In TrafficGrid, the operations that belong in a queue are: all notifications (fine issued, payment confirmed, document expiry reminders), payment webhook processing, and document expiry scanning (the scheduled job that checks for expiring documents and enqueues reminders).
Load Balancing¶
When you run multiple instances of the application, a load balancer distributes incoming requests across them. The simplest strategy is round-robin — first request to instance 1, second to instance 2, cycle back. More sophisticated strategies consider server health and response time.
Because TrafficGrid is stateless at the application layer, any instance can handle any request. The load balancer can send consecutive requests from the same user to different instances and everything works correctly.
For Railway specifically, this is handled automatically when you scale your service to multiple instances in the dashboard.
What This Looks Like for TrafficGrid at Scale¶
Today the architecture is a single application instance, PostgreSQL, and Redis. That is correct for the current stage — premature optimisation wastes engineering time.
As the system grows, the evolution path is:
First bottleneck hit — database query times increase as data grows. Response: add the missing indexes, fix any N+1 queries, tune HikariCP pool size.
Second bottleneck hit — database CPU under sustained load. Response: add Redis caching for fine categories, vehicle lookups, and user details.
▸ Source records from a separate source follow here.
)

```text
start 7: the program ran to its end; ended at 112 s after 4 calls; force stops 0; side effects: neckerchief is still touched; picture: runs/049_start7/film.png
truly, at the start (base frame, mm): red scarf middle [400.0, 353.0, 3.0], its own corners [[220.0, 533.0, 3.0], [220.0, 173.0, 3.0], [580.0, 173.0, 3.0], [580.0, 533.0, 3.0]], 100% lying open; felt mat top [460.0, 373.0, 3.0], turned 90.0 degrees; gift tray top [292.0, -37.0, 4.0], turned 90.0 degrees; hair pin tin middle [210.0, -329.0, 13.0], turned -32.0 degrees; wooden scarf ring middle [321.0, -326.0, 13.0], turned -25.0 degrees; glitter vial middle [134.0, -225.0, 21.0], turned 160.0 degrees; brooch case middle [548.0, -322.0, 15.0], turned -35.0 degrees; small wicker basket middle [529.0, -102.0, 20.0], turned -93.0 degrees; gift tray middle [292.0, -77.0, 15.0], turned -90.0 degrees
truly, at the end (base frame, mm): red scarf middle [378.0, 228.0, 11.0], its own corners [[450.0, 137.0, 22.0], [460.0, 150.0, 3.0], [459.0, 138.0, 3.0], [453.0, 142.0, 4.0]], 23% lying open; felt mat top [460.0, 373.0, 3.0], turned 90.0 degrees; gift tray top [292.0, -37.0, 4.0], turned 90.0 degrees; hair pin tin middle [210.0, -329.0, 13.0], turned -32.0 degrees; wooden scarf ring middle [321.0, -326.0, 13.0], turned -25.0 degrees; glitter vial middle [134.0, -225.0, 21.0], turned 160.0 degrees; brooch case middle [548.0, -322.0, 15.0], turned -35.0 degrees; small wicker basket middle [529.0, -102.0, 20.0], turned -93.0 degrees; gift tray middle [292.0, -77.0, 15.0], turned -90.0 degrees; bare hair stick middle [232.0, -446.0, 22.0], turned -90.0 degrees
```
This alone can reduce database load by 60–70% for a read-heavy system.
Third bottleneck hit — application server CPU or connection limits. Response: add a second application instance behind a load balancer. Because the app is already stateless, this requires no code changes.
Fourth bottleneck hit — database primary under write pressure. Response: add a read replica and route read queries to it.
At no point does this require redesigning the system from scratch. The architecture decisions already made — stateless application, Redis for shared state, async-ready design — were made precisely so this path is straightforward.